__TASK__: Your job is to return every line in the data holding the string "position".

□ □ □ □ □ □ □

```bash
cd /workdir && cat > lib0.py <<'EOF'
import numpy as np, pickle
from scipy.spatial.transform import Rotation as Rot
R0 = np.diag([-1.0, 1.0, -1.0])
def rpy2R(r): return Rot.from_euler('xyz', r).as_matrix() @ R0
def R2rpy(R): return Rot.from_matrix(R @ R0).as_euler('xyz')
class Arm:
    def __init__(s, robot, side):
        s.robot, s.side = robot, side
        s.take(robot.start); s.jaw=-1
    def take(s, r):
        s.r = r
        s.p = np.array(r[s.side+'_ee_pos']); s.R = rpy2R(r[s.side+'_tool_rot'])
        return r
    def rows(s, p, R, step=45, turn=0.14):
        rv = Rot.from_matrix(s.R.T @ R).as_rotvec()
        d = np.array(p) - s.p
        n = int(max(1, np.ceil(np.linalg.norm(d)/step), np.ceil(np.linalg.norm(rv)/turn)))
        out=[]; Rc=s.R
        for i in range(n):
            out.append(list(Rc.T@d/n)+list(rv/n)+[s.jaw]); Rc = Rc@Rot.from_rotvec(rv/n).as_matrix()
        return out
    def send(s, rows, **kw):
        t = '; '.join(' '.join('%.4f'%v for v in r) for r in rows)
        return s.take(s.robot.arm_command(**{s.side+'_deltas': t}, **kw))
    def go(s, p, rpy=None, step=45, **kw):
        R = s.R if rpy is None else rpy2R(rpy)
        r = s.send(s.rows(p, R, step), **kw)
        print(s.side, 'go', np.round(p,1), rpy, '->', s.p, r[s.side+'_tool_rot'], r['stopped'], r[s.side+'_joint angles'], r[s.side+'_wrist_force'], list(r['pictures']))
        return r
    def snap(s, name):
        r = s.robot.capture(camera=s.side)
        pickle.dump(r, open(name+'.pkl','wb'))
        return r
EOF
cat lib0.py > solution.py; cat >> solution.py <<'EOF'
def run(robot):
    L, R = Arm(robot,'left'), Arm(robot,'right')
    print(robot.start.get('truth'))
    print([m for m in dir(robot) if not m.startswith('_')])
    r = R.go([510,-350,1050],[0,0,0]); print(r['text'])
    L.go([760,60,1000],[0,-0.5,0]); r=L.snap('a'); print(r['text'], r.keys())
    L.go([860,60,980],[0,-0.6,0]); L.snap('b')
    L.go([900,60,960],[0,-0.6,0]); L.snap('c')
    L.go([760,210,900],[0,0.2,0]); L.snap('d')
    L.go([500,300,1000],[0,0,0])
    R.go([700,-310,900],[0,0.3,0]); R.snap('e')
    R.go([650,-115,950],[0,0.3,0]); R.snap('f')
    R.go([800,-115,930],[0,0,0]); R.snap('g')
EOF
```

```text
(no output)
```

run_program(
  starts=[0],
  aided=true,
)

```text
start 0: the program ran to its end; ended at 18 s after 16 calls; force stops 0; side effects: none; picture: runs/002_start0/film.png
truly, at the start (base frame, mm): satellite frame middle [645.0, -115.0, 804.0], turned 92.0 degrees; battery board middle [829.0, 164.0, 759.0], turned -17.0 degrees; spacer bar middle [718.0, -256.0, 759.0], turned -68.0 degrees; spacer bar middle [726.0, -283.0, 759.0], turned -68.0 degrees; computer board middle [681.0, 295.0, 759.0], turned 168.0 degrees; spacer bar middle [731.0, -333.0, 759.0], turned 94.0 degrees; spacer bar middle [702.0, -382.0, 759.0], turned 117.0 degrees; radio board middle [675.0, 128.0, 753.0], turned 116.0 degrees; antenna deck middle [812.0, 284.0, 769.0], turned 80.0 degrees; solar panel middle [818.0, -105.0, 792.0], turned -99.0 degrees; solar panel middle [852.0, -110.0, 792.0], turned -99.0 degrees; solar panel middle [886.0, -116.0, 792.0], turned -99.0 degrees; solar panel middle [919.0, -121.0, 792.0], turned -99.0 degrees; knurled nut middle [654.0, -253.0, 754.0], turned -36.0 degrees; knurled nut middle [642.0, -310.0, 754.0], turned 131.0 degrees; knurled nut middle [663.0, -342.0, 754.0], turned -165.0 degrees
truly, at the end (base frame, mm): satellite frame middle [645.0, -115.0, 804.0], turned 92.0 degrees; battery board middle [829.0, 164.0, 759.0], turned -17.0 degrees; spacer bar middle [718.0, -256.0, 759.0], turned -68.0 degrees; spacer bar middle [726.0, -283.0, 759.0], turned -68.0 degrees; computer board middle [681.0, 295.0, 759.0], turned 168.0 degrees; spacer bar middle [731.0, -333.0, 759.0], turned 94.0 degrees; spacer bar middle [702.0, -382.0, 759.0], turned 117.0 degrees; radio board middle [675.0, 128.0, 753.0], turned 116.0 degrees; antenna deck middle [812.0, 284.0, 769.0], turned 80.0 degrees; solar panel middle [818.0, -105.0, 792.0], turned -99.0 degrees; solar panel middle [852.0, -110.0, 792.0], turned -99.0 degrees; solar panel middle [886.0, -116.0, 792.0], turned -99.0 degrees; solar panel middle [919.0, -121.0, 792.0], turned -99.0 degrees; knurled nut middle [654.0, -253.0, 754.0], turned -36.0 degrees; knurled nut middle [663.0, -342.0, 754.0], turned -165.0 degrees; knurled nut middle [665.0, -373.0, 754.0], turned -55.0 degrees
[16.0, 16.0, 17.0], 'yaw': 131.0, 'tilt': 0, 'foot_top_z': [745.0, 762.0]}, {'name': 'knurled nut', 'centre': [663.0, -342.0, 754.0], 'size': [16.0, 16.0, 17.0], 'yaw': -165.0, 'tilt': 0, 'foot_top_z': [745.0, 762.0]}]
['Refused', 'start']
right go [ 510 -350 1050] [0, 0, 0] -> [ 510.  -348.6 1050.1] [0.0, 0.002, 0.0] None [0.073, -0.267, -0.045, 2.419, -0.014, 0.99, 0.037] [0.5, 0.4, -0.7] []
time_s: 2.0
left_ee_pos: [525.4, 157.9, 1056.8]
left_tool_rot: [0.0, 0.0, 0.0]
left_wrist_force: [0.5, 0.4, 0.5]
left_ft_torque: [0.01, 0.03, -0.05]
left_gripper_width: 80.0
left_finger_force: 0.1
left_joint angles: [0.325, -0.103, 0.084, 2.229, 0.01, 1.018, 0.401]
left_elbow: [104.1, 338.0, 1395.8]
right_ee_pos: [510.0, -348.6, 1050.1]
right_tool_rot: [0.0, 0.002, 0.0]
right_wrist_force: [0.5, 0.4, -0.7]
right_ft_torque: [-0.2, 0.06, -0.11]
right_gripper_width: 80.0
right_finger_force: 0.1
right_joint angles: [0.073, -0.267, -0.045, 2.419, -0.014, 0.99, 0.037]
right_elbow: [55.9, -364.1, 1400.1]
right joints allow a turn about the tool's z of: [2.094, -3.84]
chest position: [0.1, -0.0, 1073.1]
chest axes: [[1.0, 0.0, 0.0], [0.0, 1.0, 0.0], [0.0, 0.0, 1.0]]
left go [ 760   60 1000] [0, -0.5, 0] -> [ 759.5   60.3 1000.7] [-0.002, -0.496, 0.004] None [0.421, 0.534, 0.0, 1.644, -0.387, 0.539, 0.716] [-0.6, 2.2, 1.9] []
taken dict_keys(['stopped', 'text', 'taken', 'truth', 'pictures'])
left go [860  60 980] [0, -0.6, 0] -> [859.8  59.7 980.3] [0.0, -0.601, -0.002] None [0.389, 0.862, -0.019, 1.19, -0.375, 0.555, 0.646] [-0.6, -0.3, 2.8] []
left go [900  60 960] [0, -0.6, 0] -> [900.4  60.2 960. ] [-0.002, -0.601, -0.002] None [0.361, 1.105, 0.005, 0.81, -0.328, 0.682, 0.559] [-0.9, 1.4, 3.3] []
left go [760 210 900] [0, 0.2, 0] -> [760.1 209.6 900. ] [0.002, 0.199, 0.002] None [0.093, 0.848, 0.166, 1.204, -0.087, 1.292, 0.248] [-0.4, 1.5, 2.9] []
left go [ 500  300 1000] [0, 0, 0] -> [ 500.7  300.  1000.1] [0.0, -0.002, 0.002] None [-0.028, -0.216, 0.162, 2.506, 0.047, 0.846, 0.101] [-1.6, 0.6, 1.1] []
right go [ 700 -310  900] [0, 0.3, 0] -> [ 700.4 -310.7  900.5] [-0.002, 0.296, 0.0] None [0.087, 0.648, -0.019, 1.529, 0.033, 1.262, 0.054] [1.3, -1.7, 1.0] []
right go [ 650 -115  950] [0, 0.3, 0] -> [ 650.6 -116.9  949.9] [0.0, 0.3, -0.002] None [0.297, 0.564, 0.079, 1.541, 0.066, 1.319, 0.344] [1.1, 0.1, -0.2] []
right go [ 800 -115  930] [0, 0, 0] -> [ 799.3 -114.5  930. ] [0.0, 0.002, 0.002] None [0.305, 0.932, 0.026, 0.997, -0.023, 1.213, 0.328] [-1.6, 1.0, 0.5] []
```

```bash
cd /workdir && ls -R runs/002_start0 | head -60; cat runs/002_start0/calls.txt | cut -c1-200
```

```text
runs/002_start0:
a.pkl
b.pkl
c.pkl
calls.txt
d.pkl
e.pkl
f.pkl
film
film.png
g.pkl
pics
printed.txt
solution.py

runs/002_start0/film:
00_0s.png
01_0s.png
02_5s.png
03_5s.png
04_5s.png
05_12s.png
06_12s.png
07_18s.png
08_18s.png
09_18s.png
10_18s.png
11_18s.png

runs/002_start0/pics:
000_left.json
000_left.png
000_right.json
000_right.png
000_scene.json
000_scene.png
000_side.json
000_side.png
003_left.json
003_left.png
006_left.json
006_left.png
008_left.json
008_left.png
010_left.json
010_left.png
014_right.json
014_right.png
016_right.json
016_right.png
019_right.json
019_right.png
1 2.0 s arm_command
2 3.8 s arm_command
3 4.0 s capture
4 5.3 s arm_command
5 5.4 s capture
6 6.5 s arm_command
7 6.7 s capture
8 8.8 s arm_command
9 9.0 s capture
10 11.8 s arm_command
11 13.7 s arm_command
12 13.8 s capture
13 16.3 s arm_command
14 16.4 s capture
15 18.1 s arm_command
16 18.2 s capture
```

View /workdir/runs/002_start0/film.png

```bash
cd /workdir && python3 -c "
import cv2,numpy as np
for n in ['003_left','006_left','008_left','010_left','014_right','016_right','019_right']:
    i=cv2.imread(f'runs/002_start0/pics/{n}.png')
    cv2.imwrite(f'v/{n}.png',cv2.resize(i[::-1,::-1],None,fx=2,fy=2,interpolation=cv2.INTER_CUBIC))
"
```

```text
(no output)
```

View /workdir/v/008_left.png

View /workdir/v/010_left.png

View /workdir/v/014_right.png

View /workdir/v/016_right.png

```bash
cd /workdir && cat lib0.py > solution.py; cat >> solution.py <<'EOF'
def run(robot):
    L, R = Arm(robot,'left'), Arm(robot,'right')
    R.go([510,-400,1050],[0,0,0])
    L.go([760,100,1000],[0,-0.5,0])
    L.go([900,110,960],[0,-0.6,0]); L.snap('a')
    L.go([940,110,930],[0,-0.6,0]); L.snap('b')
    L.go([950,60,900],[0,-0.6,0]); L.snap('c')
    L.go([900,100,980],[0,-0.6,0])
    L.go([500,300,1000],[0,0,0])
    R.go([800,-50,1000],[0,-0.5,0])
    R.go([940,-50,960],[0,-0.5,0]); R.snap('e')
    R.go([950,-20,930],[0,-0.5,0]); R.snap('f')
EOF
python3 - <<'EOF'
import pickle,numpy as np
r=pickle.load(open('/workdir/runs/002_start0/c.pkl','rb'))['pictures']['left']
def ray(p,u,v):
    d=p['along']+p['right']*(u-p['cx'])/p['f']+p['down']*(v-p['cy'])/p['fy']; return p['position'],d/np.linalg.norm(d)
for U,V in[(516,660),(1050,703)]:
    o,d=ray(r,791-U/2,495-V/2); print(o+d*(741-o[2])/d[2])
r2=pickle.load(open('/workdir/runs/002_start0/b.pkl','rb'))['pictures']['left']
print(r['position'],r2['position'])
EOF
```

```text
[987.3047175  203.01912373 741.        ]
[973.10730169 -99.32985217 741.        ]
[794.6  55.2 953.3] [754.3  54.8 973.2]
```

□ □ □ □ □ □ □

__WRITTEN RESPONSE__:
chest position: [0.1, -0.0, 1073.1]
    d=p['along']+p['right']*(u-p['cx'])/p['f']+p['down']*(v-p['cy'])/p['fy']; return p['position'],d/np.linalg.norm(d)
print(r['position'],r2['position'])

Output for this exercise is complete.